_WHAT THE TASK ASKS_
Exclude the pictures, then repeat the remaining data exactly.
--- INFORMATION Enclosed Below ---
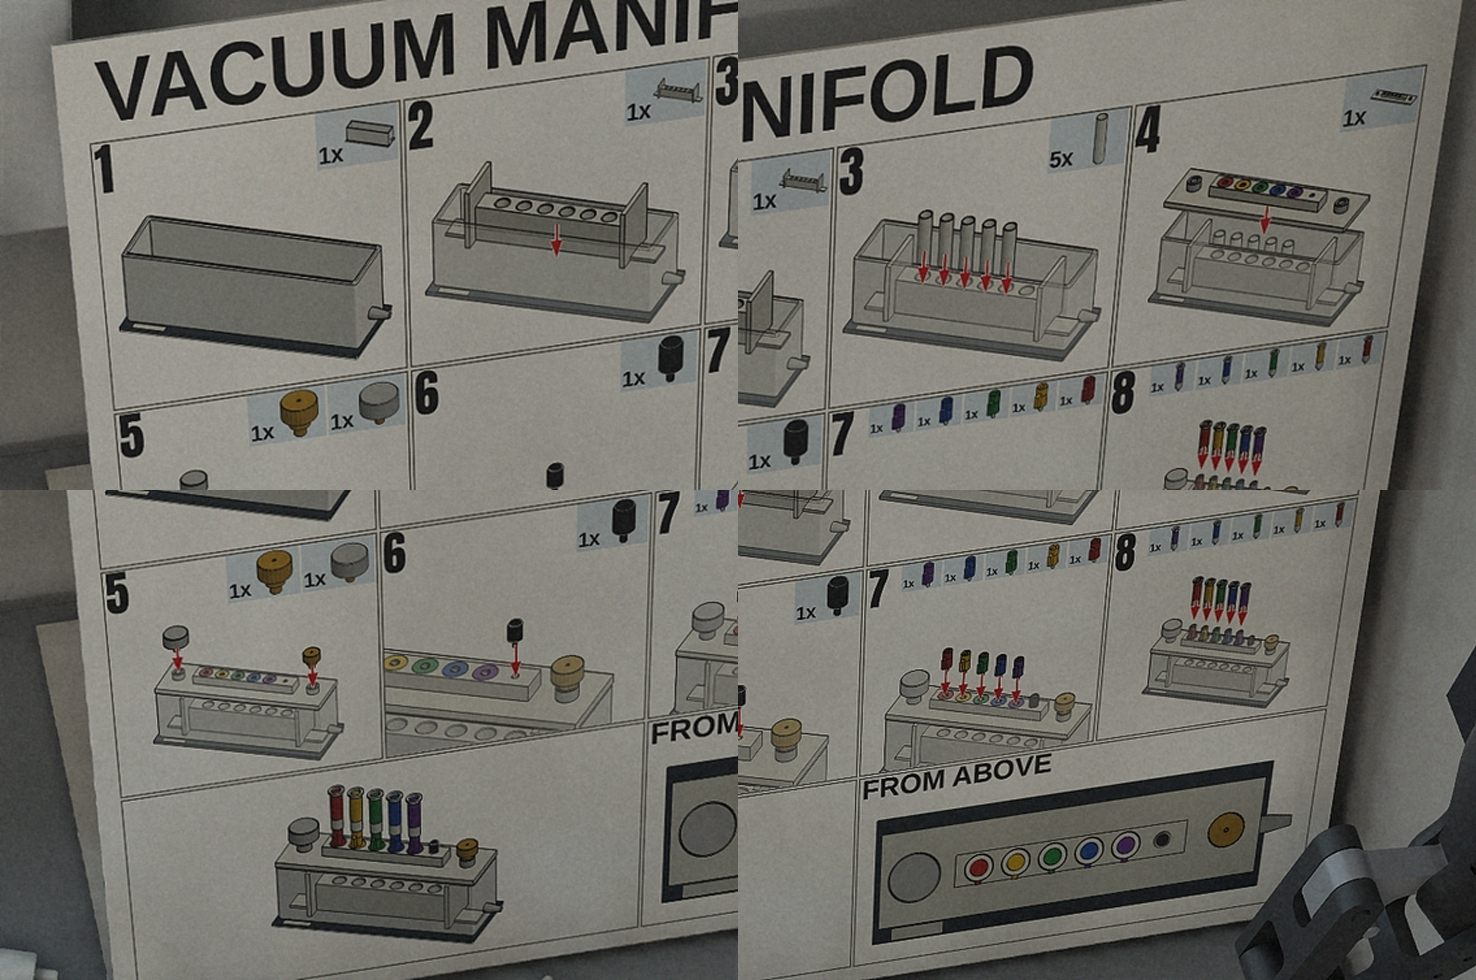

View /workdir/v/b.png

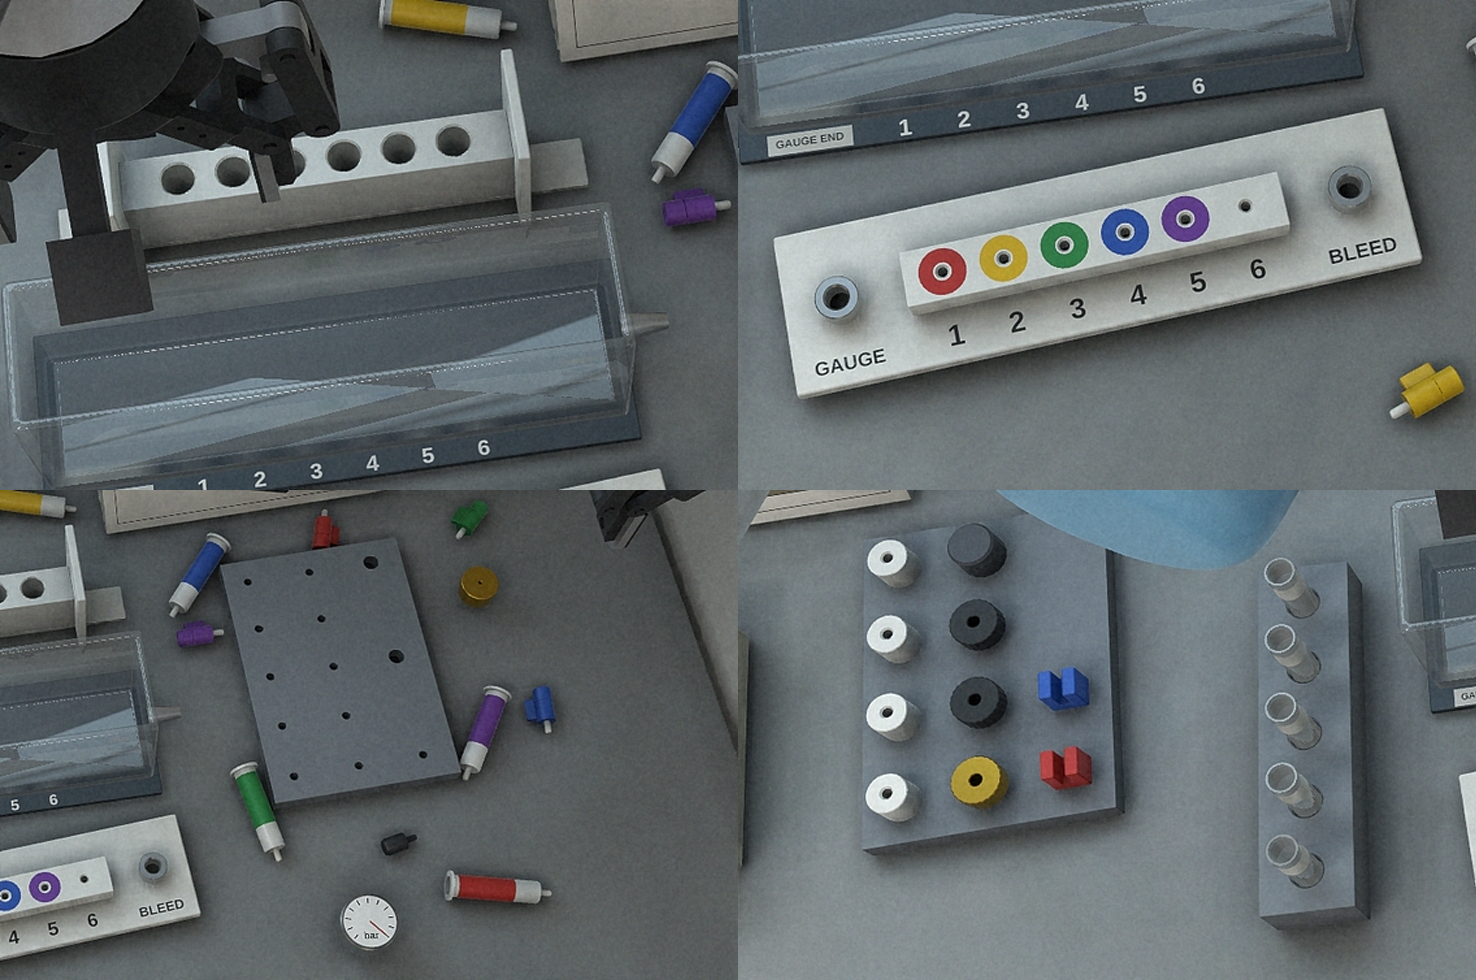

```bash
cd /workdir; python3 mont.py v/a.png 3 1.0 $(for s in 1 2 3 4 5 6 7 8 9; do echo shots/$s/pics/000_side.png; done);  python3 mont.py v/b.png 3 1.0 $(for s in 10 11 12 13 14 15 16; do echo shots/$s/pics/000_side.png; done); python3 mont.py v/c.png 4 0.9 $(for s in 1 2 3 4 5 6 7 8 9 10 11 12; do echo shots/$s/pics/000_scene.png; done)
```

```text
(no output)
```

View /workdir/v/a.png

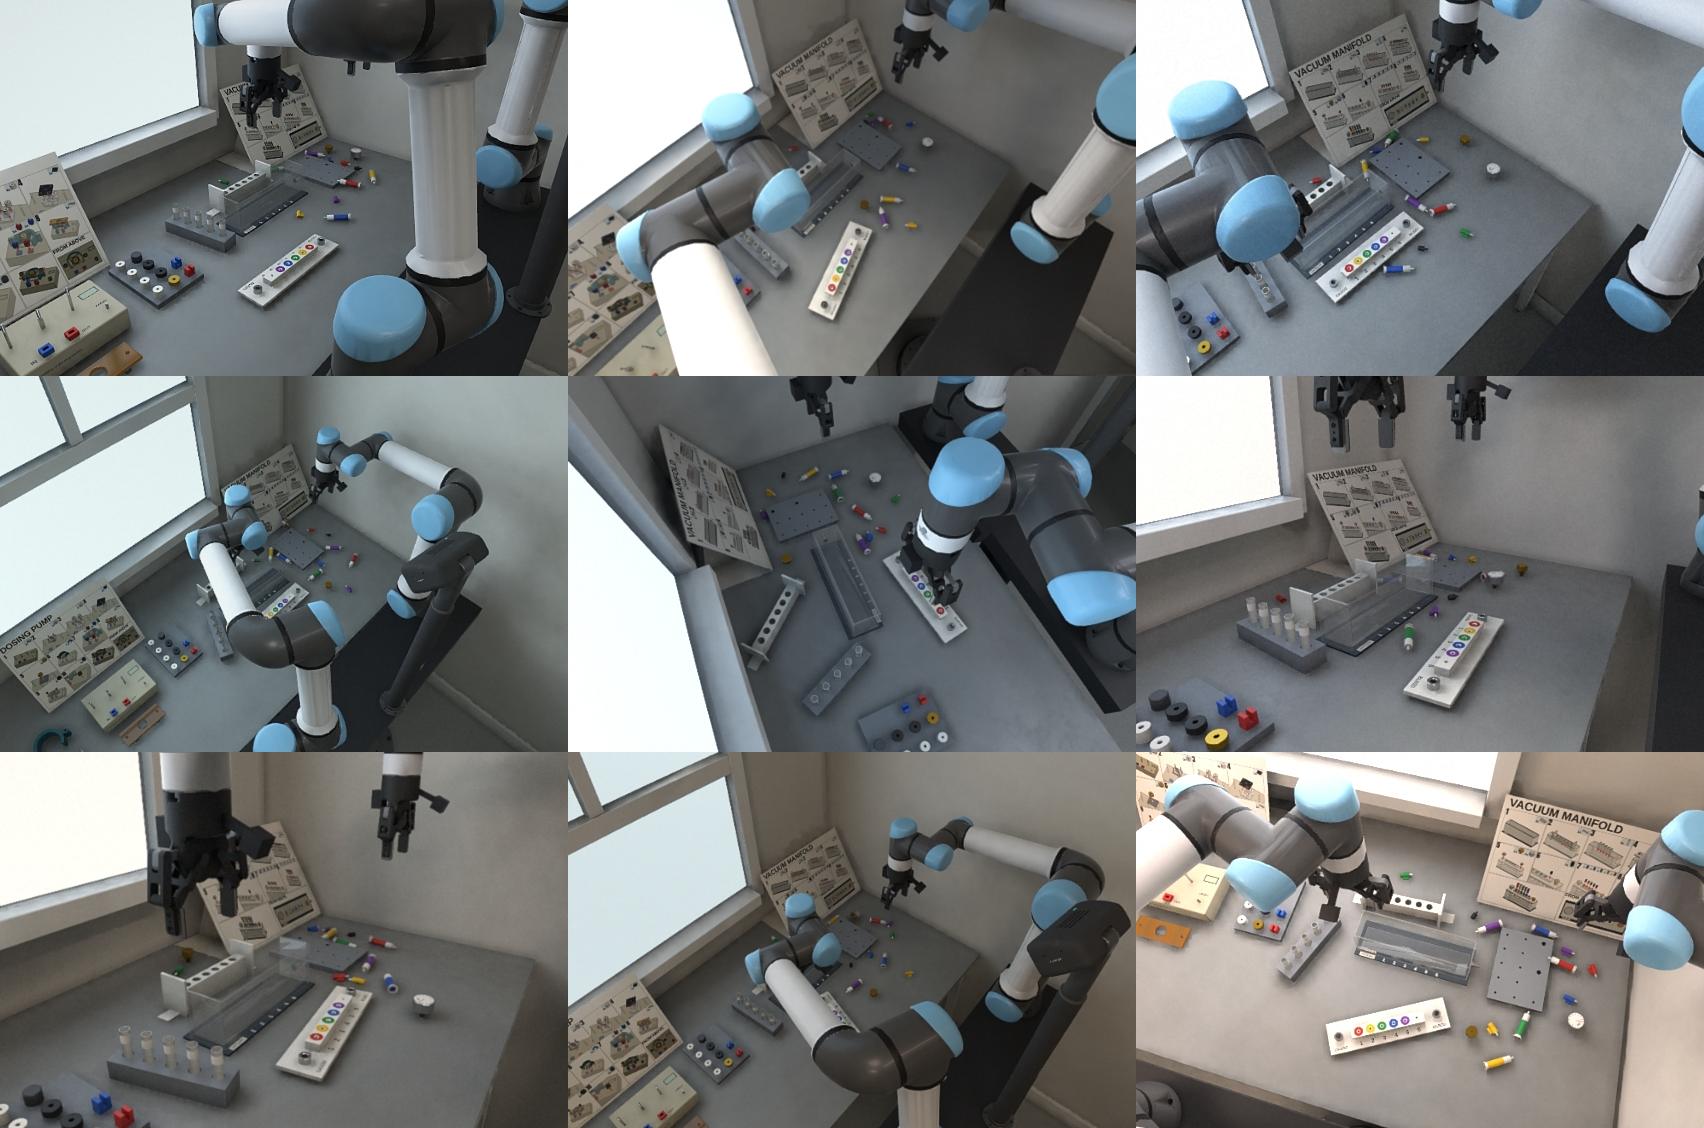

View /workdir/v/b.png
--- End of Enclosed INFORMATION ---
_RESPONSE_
View /workdir/v/b.png


```bash
cd /workdir; python3 mont.py v/a.png 3 1.0 $(for s in 1 2 3 4 5 6 7 8 9; do echo shots/$s/pics/000_side.png; done);  python3 mont.py v/b.png 3 1.0 $(for s in 10 11 12 13 14 15 16; do echo shots/$s/pics/000_side.png; done); python3 mont.py v/c.png 4 0.9 $(for s in 1 2 3 4 5 6 7 8 9 10 11 12; do echo shots/$s/pics/000_scene.png; done)
```

```text
(no output)
```

View /workdir/v/a.png


View /workdir/v/b.png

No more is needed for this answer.